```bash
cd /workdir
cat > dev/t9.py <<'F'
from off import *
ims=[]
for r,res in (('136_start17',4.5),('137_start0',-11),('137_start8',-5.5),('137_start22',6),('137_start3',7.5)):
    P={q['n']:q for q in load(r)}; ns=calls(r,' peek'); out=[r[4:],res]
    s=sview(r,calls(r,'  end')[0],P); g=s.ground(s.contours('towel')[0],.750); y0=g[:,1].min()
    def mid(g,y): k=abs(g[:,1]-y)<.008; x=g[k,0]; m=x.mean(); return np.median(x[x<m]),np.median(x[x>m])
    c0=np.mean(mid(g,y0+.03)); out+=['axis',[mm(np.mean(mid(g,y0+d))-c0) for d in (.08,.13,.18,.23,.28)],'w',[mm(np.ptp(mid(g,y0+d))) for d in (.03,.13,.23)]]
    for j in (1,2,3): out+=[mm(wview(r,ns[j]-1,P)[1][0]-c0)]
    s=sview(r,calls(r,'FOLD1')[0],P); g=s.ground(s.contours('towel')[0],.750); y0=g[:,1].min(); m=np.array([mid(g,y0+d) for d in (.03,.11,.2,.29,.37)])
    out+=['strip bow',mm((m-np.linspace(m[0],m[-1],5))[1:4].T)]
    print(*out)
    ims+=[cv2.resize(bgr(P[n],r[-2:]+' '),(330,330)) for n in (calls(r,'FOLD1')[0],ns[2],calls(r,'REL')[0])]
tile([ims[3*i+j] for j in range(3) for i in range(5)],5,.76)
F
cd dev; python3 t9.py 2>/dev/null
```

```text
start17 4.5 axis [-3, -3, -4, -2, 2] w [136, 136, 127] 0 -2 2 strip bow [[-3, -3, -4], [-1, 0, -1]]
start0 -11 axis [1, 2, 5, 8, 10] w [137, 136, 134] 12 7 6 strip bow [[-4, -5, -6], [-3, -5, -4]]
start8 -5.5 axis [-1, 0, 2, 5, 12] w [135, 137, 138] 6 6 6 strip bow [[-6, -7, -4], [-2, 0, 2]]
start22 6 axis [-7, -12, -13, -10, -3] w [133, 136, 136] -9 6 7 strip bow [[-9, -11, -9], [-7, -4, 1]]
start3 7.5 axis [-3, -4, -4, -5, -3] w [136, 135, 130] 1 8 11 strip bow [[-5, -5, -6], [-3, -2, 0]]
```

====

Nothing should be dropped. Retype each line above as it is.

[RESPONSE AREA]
```bash
cd /workdir
cat > dev/t9.py <<'F'
from off import *
ims=[]
for r,res in (('136_start17',4.5),('137_start0',-11),('137_start8',-5.5),('137_start22',6),('137_start3',7.5)):
    P={q['n']:q for q in load(r)}; ns=calls(r,' peek'); out=[r[4:],res]
    s=sview(r,calls(r,'  end')[0],P); g=s.ground(s.contours('towel')[0],.750); y0=g[:,1].min()
    def mid(g,y): k=abs(g[:,1]-y)<.008; x=g[k,0]; m=x.mean(); return np.median(x[x<m]),np.median(x[x>m])
    c0=np.mean(mid(g,y0+.03)); out+=['axis',[mm(np.mean(mid(g,y0+d))-c0) for d in (.08,.13,.18,.23,.28)],'w',[mm(np.ptp(mid(g,y0+d))) for d in (.03,.13,.23)]]
    for j in (1,2,3): out+=[mm(wview(r,ns[j]-1,P)[1][0]-c0)]
    s=sview(r,calls(r,'FOLD1')[0],P); g=s.ground(s.contours('towel')[0],.750); y0=g[:,1].min(); m=np.array([mid(g,y0+d) for d in (.03,.11,.2,.29,.37)])
    out+=['strip bow',mm((m-np.linspace(m[0],m[-1],5))[1:4].T)]
    print(*out)
    ims+=[cv2.resize(bgr(P[n],r[-2:]+' '),(330,330)) for n in (calls(r,'FOLD1')[0],ns[2],calls(r,'REL')[0])]
tile([ims[3*i+j] for j in range(3) for i in range(5)],5,.76)
F
cd dev; python3 t9.py 2>/dev/null
```

```text
start17 4.5 axis [-3, -3, -4, -2, 2] w [136, 136, 127] 0 -2 2 strip bow [[-3, -3, -4], [-1, 0, -1]]
start0 -11 axis [1, 2, 5, 8, 10] w [137, 136, 134] 12 7 6 strip bow [[-4, -5, -6], [-3, -5, -4]]
start8 -5.5 axis [-1, 0, 2, 5, 12] w [135, 137, 138] 6 6 6 strip bow [[-6, -7, -4], [-2, 0, 2]]
start22 6 axis [-7, -12, -13, -10, -3] w [133, 136, 136] -9 6 7 strip bow [[-9, -11, -9], [-7, -4, 1]]
start3 7.5 axis [-3, -4, -4, -5, -3] w [136, 135, 130] 1 8 11 strip bow [[-5, -5, -6], [-3, -2, 0]]
```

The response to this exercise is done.